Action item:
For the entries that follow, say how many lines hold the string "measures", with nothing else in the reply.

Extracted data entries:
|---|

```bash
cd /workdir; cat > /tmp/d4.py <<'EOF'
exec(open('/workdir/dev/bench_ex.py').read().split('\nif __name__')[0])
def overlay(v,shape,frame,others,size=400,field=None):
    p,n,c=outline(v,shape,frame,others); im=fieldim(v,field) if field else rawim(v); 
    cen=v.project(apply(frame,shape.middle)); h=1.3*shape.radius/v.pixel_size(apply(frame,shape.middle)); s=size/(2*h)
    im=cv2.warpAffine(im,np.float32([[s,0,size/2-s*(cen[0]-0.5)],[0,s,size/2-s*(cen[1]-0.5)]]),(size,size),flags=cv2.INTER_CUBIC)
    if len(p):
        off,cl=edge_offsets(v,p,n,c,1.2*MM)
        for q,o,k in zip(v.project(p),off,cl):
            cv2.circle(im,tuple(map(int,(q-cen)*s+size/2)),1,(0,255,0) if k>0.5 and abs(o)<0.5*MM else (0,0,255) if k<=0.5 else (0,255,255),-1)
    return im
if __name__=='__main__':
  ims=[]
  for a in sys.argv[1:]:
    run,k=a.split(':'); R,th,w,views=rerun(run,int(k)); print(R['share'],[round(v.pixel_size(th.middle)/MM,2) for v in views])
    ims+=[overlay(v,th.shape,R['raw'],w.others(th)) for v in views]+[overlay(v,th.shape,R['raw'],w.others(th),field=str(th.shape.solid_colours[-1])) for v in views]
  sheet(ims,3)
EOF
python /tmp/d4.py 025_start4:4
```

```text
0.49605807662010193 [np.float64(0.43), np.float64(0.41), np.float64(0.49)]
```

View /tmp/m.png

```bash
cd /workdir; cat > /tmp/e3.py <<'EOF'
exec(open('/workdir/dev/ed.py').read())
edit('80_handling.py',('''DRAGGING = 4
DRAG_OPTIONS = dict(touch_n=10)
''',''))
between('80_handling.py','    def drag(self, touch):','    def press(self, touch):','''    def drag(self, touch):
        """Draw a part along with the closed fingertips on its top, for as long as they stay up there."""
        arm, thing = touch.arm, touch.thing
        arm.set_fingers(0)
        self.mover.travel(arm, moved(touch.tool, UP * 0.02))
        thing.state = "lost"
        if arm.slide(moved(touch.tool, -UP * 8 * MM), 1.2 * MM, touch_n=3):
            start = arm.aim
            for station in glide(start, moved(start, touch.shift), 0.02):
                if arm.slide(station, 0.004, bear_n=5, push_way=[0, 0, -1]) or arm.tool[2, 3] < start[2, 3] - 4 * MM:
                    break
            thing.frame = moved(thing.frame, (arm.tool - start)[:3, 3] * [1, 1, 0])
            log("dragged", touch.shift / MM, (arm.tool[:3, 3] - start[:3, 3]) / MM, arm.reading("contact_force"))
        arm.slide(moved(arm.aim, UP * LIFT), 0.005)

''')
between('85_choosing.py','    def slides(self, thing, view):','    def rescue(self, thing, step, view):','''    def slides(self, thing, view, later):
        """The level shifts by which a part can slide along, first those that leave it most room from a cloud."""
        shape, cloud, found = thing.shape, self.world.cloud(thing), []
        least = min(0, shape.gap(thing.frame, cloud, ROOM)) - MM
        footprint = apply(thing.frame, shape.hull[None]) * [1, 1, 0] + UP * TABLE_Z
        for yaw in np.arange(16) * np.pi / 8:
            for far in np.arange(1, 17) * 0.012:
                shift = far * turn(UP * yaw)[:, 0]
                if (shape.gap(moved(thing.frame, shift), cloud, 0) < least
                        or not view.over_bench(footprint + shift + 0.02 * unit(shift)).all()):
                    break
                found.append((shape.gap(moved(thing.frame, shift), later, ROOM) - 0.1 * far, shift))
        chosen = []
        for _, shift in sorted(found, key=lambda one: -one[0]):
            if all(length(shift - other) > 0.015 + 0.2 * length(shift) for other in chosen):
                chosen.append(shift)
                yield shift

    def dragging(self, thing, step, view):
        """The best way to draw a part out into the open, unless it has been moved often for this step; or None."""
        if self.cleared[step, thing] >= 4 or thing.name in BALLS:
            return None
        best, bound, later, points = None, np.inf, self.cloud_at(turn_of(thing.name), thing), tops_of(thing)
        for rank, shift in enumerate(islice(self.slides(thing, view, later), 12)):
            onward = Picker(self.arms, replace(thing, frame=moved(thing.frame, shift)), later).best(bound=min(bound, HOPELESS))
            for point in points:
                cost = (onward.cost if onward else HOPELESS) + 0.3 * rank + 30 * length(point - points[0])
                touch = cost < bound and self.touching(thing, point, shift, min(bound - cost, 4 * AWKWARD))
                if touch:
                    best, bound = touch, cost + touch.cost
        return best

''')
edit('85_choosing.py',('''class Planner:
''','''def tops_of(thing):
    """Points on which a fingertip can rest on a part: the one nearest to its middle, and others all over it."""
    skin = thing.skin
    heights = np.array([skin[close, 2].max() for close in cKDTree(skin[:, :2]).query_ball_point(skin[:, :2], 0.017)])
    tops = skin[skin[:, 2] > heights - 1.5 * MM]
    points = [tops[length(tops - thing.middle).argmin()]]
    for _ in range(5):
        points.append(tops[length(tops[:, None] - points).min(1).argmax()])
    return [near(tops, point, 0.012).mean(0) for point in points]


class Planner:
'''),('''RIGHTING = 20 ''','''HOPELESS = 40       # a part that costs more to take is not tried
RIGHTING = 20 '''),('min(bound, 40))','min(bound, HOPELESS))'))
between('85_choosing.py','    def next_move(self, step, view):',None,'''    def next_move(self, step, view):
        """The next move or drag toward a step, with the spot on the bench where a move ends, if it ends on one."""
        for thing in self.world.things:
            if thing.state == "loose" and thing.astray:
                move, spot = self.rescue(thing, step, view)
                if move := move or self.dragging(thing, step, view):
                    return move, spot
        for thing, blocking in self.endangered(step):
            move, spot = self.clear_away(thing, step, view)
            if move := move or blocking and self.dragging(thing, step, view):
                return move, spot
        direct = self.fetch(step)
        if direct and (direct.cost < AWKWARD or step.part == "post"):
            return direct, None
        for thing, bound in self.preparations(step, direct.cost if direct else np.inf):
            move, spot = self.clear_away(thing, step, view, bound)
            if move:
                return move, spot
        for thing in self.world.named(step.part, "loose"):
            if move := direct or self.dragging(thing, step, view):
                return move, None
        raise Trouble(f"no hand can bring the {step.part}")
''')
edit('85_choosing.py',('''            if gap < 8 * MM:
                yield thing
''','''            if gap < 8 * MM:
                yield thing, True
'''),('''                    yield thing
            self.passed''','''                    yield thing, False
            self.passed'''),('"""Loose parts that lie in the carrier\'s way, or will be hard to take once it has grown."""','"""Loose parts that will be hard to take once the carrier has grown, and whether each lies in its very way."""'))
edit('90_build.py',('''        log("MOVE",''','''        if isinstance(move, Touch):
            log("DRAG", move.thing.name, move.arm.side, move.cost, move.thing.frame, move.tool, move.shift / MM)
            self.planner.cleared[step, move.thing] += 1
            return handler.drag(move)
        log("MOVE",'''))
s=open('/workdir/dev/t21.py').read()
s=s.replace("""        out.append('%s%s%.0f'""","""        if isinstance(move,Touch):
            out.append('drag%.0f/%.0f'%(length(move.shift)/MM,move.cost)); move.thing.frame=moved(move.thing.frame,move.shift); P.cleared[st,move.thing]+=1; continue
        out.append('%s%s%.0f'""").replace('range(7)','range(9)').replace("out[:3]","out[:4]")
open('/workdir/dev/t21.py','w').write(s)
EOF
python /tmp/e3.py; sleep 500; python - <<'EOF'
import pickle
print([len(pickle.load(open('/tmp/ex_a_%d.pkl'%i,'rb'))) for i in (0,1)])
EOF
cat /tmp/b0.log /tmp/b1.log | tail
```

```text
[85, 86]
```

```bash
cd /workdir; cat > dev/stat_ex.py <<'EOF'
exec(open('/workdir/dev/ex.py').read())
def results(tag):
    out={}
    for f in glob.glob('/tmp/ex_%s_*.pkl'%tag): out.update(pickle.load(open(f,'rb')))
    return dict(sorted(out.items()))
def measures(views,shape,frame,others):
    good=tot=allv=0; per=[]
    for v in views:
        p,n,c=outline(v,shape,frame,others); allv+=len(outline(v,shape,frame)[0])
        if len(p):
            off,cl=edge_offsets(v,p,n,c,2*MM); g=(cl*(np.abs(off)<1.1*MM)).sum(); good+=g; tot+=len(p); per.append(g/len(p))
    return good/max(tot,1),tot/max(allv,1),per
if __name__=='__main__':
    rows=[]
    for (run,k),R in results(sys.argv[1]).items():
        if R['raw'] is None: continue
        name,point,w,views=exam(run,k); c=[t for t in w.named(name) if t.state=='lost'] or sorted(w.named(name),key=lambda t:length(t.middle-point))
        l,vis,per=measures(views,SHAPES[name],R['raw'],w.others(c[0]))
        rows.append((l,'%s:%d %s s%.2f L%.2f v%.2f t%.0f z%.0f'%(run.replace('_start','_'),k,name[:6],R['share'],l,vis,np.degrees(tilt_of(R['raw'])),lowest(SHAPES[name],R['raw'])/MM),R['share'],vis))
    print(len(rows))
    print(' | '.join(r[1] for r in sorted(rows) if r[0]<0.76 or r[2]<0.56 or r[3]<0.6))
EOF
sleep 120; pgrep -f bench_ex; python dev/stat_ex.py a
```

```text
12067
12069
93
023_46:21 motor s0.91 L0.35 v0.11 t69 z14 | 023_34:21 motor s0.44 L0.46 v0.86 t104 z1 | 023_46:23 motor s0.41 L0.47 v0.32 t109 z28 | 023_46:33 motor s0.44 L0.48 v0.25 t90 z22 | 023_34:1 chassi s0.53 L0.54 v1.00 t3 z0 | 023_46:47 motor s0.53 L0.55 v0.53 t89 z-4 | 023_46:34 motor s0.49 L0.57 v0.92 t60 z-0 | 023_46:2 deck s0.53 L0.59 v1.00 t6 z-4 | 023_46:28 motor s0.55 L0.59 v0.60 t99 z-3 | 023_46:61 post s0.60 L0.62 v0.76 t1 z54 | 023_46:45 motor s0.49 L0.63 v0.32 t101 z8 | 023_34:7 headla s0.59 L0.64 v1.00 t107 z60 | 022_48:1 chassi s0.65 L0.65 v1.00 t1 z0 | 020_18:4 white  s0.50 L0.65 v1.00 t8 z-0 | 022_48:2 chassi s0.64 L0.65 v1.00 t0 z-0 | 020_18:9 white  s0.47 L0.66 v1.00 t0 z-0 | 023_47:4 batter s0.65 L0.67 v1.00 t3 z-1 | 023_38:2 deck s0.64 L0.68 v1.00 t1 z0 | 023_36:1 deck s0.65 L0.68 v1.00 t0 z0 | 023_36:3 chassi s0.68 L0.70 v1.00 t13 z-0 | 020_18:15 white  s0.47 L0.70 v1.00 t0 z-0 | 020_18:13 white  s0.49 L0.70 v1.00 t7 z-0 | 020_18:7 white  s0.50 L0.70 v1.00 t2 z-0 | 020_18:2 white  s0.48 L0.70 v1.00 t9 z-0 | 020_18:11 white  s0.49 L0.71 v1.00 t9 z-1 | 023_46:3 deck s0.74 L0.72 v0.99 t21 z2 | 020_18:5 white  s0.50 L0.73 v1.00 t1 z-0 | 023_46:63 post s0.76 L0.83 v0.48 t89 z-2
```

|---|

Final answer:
2